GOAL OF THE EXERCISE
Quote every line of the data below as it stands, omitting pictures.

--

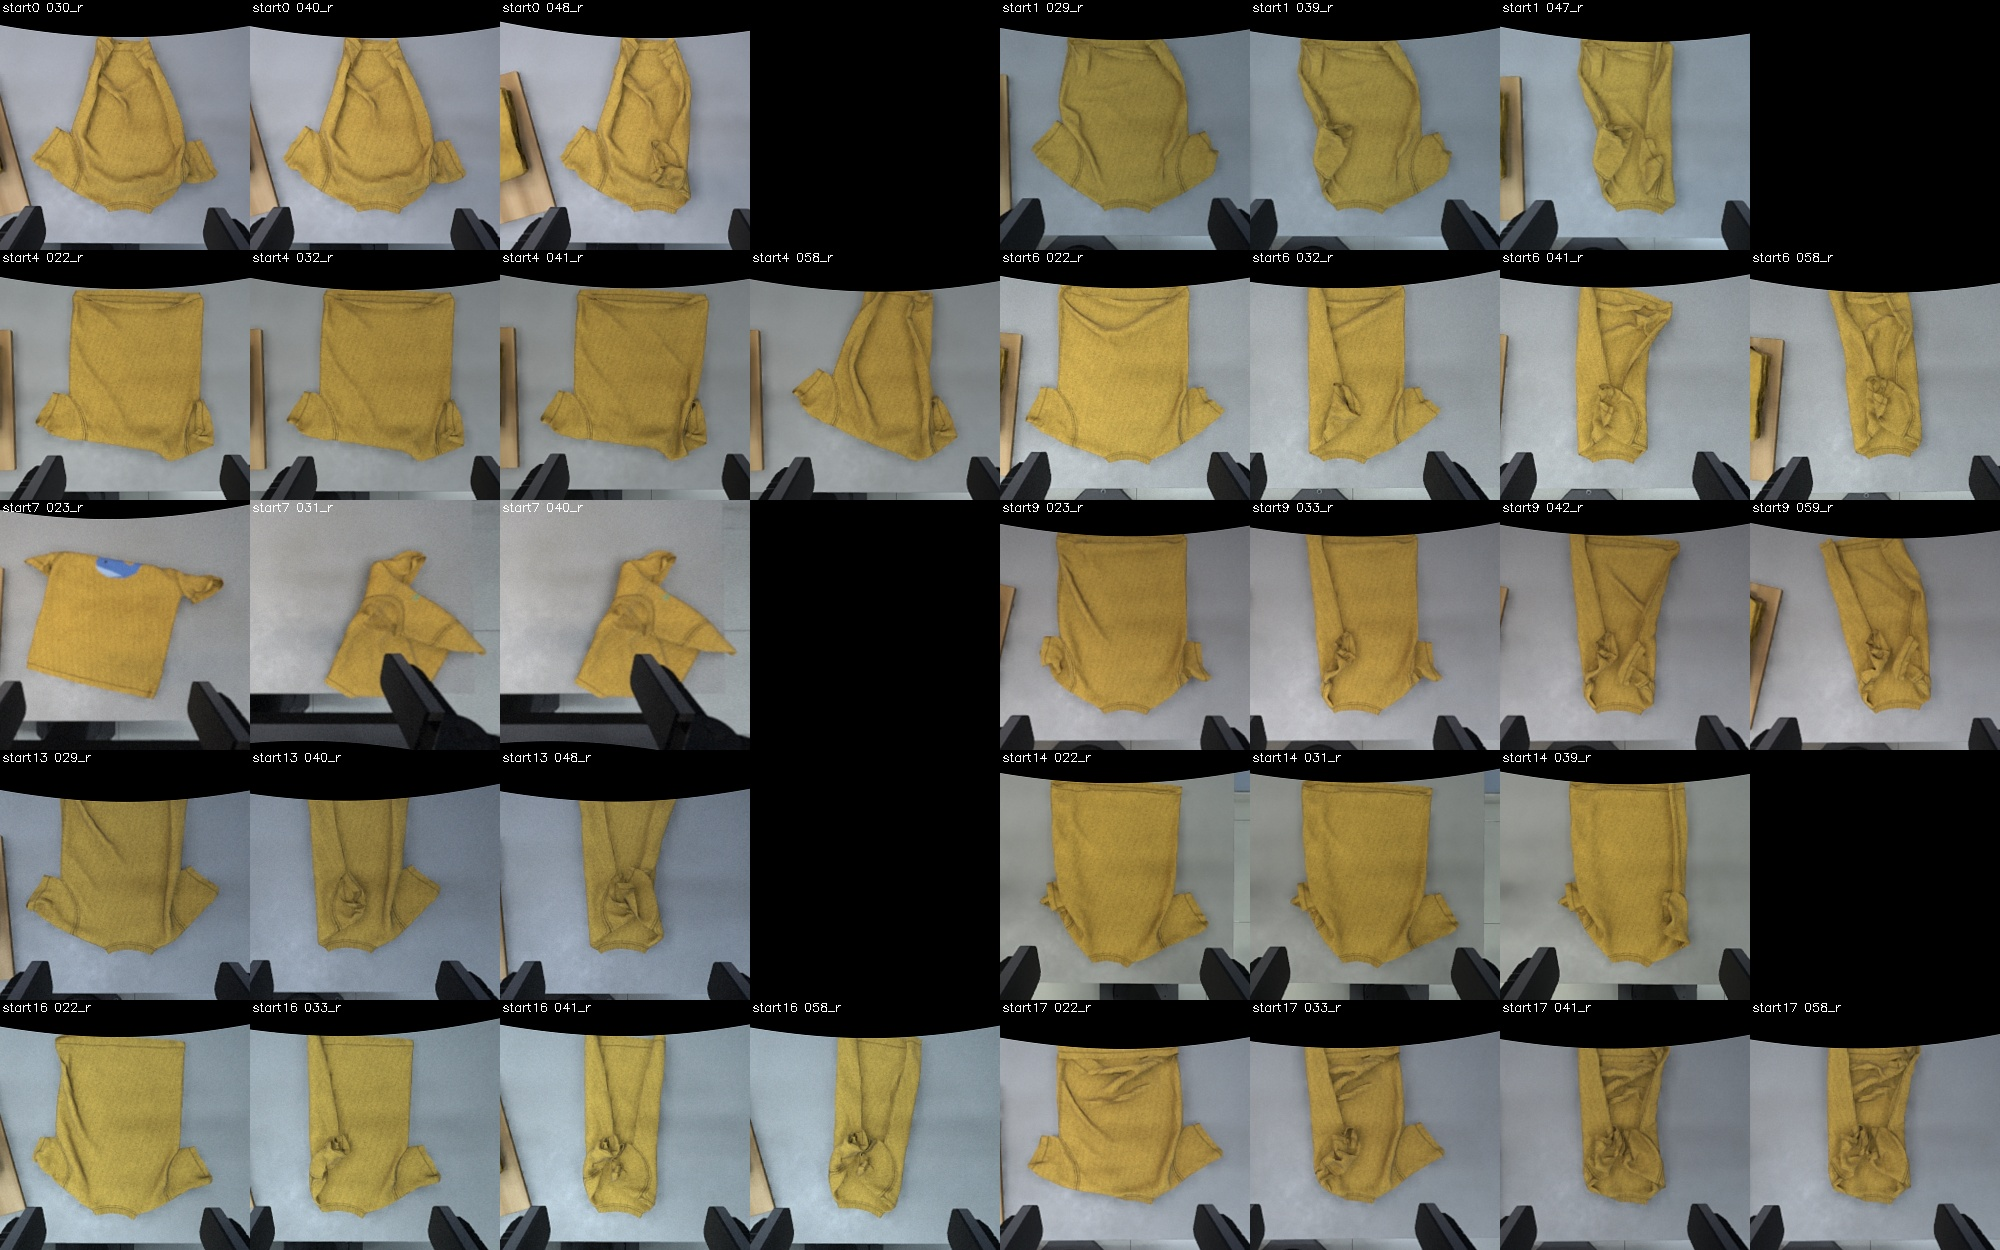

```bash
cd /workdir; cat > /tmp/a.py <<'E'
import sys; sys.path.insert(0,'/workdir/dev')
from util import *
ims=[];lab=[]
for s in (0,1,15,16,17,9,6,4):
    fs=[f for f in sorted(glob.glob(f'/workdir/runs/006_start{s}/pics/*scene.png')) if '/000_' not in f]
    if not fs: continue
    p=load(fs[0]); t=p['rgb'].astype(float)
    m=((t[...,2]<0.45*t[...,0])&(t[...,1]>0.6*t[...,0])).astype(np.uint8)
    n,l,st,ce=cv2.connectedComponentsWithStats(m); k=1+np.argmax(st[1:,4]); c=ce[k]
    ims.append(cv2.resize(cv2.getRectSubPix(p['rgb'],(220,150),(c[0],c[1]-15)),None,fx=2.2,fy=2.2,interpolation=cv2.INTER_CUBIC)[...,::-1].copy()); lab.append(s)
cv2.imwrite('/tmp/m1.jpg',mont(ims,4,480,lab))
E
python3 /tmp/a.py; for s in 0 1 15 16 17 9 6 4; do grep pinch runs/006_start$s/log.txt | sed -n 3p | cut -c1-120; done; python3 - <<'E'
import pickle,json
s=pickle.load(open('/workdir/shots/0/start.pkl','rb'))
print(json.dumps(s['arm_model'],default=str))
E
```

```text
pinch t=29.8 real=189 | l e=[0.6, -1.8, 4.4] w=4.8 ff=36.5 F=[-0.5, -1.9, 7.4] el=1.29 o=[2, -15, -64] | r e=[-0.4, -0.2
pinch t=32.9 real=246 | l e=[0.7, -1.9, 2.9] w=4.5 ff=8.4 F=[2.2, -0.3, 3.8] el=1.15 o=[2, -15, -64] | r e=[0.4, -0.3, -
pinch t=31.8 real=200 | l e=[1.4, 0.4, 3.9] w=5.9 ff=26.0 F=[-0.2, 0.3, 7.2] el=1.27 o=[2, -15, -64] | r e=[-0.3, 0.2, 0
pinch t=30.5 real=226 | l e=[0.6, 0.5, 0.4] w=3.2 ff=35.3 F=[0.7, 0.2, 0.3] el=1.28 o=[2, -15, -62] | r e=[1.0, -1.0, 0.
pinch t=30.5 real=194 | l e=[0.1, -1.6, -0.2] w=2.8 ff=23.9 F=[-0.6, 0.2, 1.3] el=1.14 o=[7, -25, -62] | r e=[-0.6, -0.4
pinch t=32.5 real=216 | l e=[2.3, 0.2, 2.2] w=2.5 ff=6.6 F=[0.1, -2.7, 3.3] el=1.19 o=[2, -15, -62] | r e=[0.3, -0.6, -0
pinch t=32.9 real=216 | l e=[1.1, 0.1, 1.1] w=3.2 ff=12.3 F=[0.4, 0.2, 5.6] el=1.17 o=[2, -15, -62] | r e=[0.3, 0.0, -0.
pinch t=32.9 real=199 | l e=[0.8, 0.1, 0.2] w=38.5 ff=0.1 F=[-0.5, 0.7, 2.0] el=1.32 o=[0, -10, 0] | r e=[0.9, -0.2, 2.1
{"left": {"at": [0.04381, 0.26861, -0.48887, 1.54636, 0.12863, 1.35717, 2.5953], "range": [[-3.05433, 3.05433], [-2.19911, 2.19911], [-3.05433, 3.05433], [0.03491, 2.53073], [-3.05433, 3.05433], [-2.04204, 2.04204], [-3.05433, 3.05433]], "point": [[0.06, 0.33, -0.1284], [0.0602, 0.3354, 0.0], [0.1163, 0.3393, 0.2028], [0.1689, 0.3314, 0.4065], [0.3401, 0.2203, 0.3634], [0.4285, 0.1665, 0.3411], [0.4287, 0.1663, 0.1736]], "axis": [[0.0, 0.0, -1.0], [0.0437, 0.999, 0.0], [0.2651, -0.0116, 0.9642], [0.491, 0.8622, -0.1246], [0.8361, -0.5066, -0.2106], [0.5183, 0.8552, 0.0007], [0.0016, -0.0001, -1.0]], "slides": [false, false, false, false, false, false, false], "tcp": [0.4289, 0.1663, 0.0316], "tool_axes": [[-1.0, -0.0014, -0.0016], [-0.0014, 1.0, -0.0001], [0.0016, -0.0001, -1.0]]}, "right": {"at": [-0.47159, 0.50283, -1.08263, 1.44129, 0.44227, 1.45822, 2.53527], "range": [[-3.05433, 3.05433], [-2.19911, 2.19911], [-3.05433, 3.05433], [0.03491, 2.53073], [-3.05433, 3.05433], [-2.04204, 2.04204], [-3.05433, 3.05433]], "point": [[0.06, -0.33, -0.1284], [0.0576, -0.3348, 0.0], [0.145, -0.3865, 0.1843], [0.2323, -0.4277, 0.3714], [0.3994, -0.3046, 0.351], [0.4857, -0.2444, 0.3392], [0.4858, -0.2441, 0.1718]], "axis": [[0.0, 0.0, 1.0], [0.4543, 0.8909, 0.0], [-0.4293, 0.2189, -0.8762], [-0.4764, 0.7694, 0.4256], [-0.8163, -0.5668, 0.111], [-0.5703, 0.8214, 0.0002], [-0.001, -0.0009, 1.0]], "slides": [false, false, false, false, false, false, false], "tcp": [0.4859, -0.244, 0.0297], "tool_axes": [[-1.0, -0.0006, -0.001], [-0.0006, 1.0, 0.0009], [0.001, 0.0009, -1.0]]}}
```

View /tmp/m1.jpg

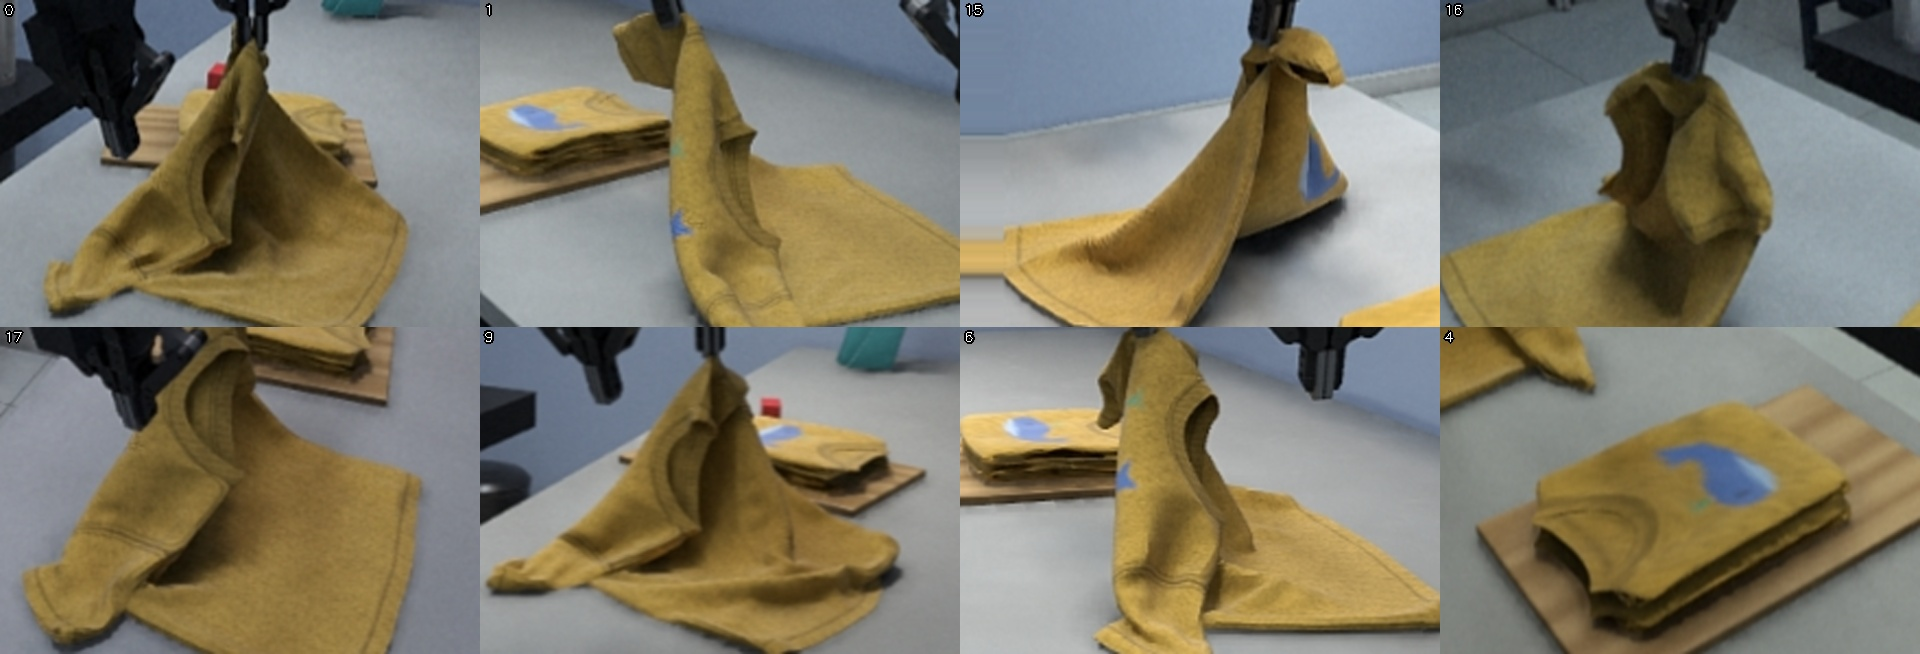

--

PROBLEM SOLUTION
```bash
cd /workdir; cat > /tmp/a.py <<'E'
import sys; sys.path.insert(0,'/workdir/dev')
from util import *
ims=[];lab=[]
for s in (0,1,15,16,17,9,6,4):
    fs=[f for f in sorted(glob.glob(f'/workdir/runs/006_start{s}/pics/*scene.png')) if '/000_' not in f]
    if not fs: continue
    p=load(fs[0]); t=p['rgb'].astype(float)
    m=((t[...,2]<0.45*t[...,0])&(t[...,1]>0.6*t[...,0])).astype(np.uint8)
    n,l,st,ce=cv2.connectedComponentsWithStats(m); k=1+np.argmax(st[1:,4]); c=ce[k]
    ims.append(cv2.resize(cv2.getRectSubPix(p['rgb'],(220,150),(c[0],c[1]-15)),None,fx=2.2,fy=2.2,interpolation=cv2.INTER_CUBIC)[...,::-1].copy()); lab.append(s)
cv2.imwrite('/tmp/m1.jpg',mont(ims,4,480,lab))
E
python3 /tmp/a.py; for s in 0 1 15 16 17 9 6 4; do grep pinch runs/006_start$s/log.txt | sed -n 3p | cut -c1-120; done; python3 - <<'E'
import pickle,json
s=pickle.load(open('/workdir/shots/0/start.pkl','rb'))
print(json.dumps(s['arm_model'],default=str))
E
```

```text
pinch t=29.8 real=189 | l e=[0.6, -1.8, 4.4] w=4.8 ff=36.5 F=[-0.5, -1.9, 7.4] el=1.29 o=[2, -15, -64] | r e=[-0.4, -0.2
pinch t=32.9 real=246 | l e=[0.7, -1.9, 2.9] w=4.5 ff=8.4 F=[2.2, -0.3, 3.8] el=1.15 o=[2, -15, -64] | r e=[0.4, -0.3, -
pinch t=31.8 real=200 | l e=[1.4, 0.4, 3.9] w=5.9 ff=26.0 F=[-0.2, 0.3, 7.2] el=1.27 o=[2, -15, -64] | r e=[-0.3, 0.2, 0
pinch t=30.5 real=226 | l e=[0.6, 0.5, 0.4] w=3.2 ff=35.3 F=[0.7, 0.2, 0.3] el=1.28 o=[2, -15, -62] | r e=[1.0, -1.0, 0.
pinch t=30.5 real=194 | l e=[0.1, -1.6, -0.2] w=2.8 ff=23.9 F=[-0.6, 0.2, 1.3] el=1.14 o=[7, -25, -62] | r e=[-0.6, -0.4
pinch t=32.5 real=216 | l e=[2.3, 0.2, 2.2] w=2.5 ff=6.6 F=[0.1, -2.7, 3.3] el=1.19 o=[2, -15, -62] | r e=[0.3, -0.6, -0
pinch t=32.9 real=216 | l e=[1.1, 0.1, 1.1] w=3.2 ff=12.3 F=[0.4, 0.2, 5.6] el=1.17 o=[2, -15, -62] | r e=[0.3, 0.0, -0.
pinch t=32.9 real=199 | l e=[0.8, 0.1, 0.2] w=38.5 ff=0.1 F=[-0.5, 0.7, 2.0] el=1.32 o=[0, -10, 0] | r e=[0.9, -0.2, 2.1
{"left": {"at": [0.04381, 0.26861, -0.48887, 1.54636, 0.12863, 1.35717, 2.5953], "range": [[-3.05433, 3.05433], [-2.19911, 2.19911], [-3.05433, 3.05433], [0.03491, 2.53073], [-3.05433, 3.05433], [-2.04204, 2.04204], [-3.05433, 3.05433]], "point": [[0.06, 0.33, -0.1284], [0.0602, 0.3354, 0.0], [0.1163, 0.3393, 0.2028], [0.1689, 0.3314, 0.4065], [0.3401, 0.2203, 0.3634], [0.4285, 0.1665, 0.3411], [0.4287, 0.1663, 0.1736]], "axis": [[0.0, 0.0, -1.0], [0.0437, 0.999, 0.0], [0.2651, -0.0116, 0.9642], [0.491, 0.8622, -0.1246], [0.8361, -0.5066, -0.2106], [0.5183, 0.8552, 0.0007], [0.0016, -0.0001, -1.0]], "slides": [false, false, false, false, false, false, false], "tcp": [0.4289, 0.1663, 0.0316], "tool_axes": [[-1.0, -0.0014, -0.0016], [-0.0014, 1.0, -0.0001], [0.0016, -0.0001, -1.0]]}, "right": {"at": [-0.47159, 0.50283, -1.08263, 1.44129, 0.44227, 1.45822, 2.53527], "range": [[-3.05433, 3.05433], [-2.19911, 2.19911], [-3.05433, 3.05433], [0.03491, 2.53073], [-3.05433, 3.05433], [-2.04204, 2.04204], [-3.05433, 3.05433]], "point": [[0.06, -0.33, -0.1284], [0.0576, -0.3348, 0.0], [0.145, -0.3865, 0.1843], [0.2323, -0.4277, 0.3714], [0.3994, -0.3046, 0.351], [0.4857, -0.2444, 0.3392], [0.4858, -0.2441, 0.1718]], "axis": [[0.0, 0.0, 1.0], [0.4543, 0.8909, 0.0], [-0.4293, 0.2189, -0.8762], [-0.4764, 0.7694, 0.4256], [-0.8163, -0.5668, 0.111], [-0.5703, 0.8214, 0.0002], [-0.001, -0.0009, 1.0]], "slides": [false, false, false, false, false, false, false], "tcp": [0.4859, -0.244, 0.0297], "tool_axes": [[-1.0, -0.0006, -0.001], [-0.0006, 1.0, 0.0009], [0.001, 0.0009, -1.0]]}}
```

View /tmp/m1.jpg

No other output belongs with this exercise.